En quête d’universalité
La fin de la Seconde Guerre mondiale marque le début d’une nouvelle ère pour l’Organisation internationale du travail. Elle intègre en 1946 la galaxie nouvellement créée des Nations Unies, devenant sa première agence spécialisée. La période qui s’ouvre sera celle d’un développement massif et d’un chemin difficile vers l’universalité.
Directeur général du BIT de 1948 à 1970, l’Américain David Morse accompagne ce changement d’échelle. Sous son règne, le nombre de membres de l’OIT passe de 52 à 121 et celui d’employés quintuple pour atteindre plusieurs milliers. Dans le même temps, le budget annuel de l’organisation passe de 4 à 60 milliards de dollars.

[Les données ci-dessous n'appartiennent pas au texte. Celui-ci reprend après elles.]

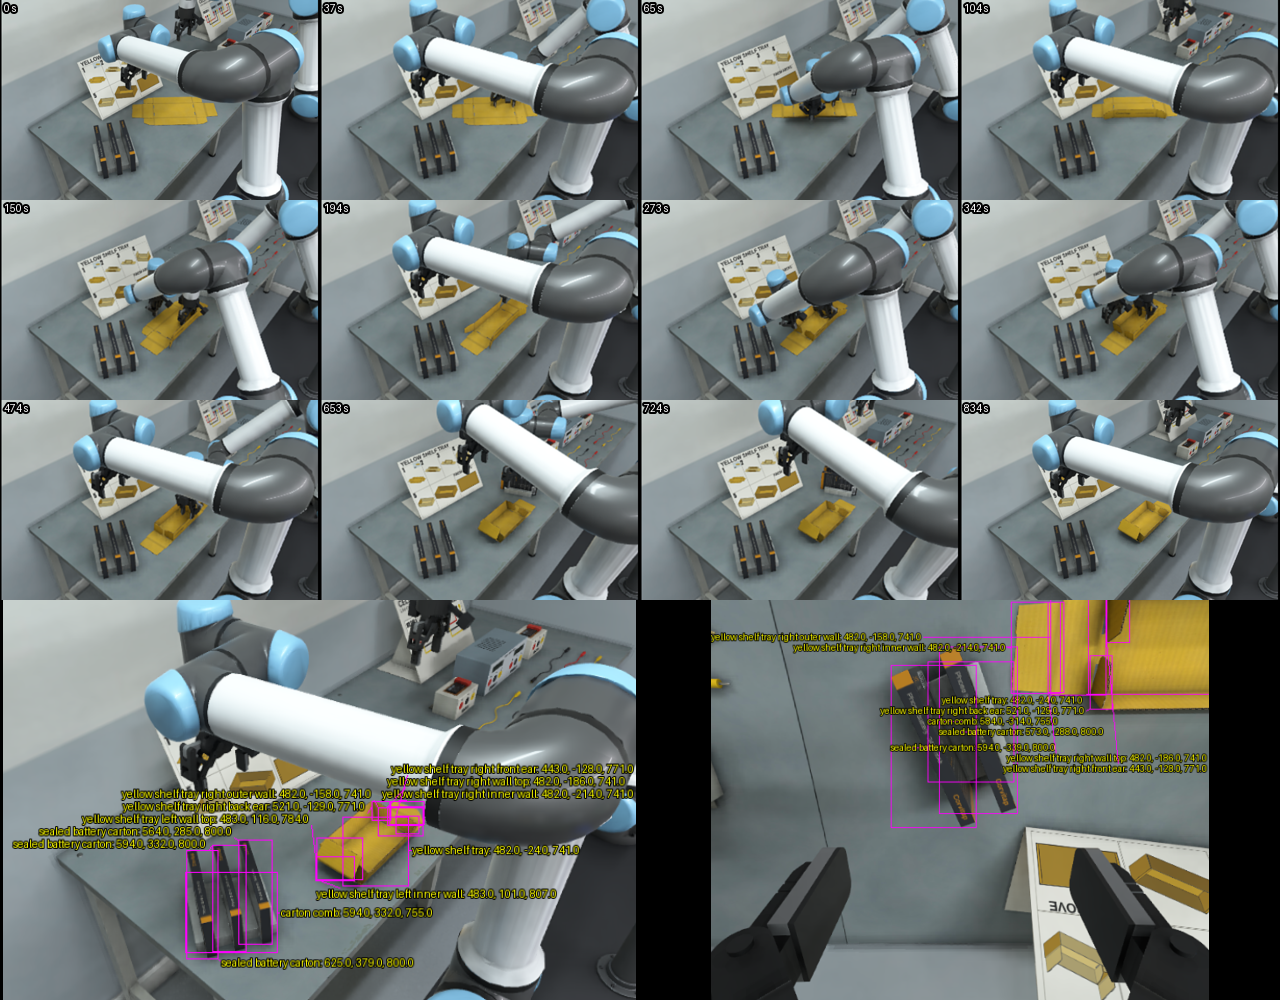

Toutefois, l’intégration d’Etats membres extra-occidentaux ne va pas de soi, tant les normes édictées par l’OIT demeurent inspirées par les législations européennes. La décolonisation, qui amène beaucoup de nouveaux membres, ravive ces difficultés. L’organisation peine ainsi à concrétiser sa vocation universelle.
En marge de son extension territoriale, l’organisation élargit son activité aux politiques de développement dans les pays du Sud. L’ambitieux Programme mondial de l’emploi, lancé en 1969, s’inscrit dans cette logique. Alors que l’institution fête ses 50 ans cette même année, elle est couronnée par le prix Nobel de la paix.
Un nouveau paradigme s’esquisse au cours de la décennie suivante, avec les prémices de la mondialisation. Dès la seconde moitié des années 1970, «l’OIT a ainsi été confrontée à la concurrence des agences qui promeuvent les solutions visant à limiter, voire à supprimer, les régulations économiques et sociales, comme la Banque mondiale et l’OCDE», note l’historienne Sandrine Kott[1]. Cette menace ne fera que se renforcer après la guerre froide.
Le défi de la mondialisation
Les entreprises multinationales, à la mainmise grandissante, échappent en bonne partie aux conventions internationales. Le changement est aussi idéologique. «L’essor du néolibéralisme et la chute du communisme fragilisent la légitimité même de l’OIT, écrit le chercheur Cédric Leterme[2]. Pour les néolibéraux, celle-ci incarne en effet le type même d’interventionnisme qu’il leur faut combattre pour atteindre l’idéal d’un marché autorégulateur.»
Face au défi de la mondialisation, l’institution tente de se réformer en consolidant son arsenal normatif. Sa première réaction prend la forme d’une Déclaration relative aux principes et droits fondamentaux au travail (1998), soit un socle minimal à respecter par tous les membres (lire ci-contre). La seconde réponse vient avec l’Agenda du «travail décent», lancé en 1999, qui vise à recadrer la mission historique de l’OIT. Le concept ne fait pas l’unanimité, mais le «travail décent» intègre finalement les 17 objectifs de développement durable de l’ONU.
Malgré ce succès relatif, l’Organisation internationale du travail reste à la croisée des chemins. Pour Cédric Leterme, elle «est loin d’avoir dépassé les interrogations qui pèsent sur son avenir depuis (au moins) la fin de la guerre froide. Au contraire même, puisque entre-temps la crise économique et financière déclenchée en 2008 est venue aggraver bon nombre des problèmes auxquels elle fait face depuis lors.»
A l’heure de célébrer son centenaire, l’OIT poursuit son travail, sans sourciller. En janvier, elle publiait un imposant rapport sur «l’avenir du travail». Son objectif ambitieux résonne parfaitement avec la mission originelle de l’institution, définie un siècle plus tôt: «Parvenir à la justice sociale au XXIe siècle.» Si du chemin a été parcouru, la route est encore longue.
[1] Sandrine Kott (2018) (dir.), «La justice sociale dans un monde global. L'Organisation internationale du travail (1919-2019)», Revue Le Mouvement Social.
[2] Cédric Leterme (2016), «L’Organisation internationale du travail (OIT)», Courrier hebdomadaire du CRISP.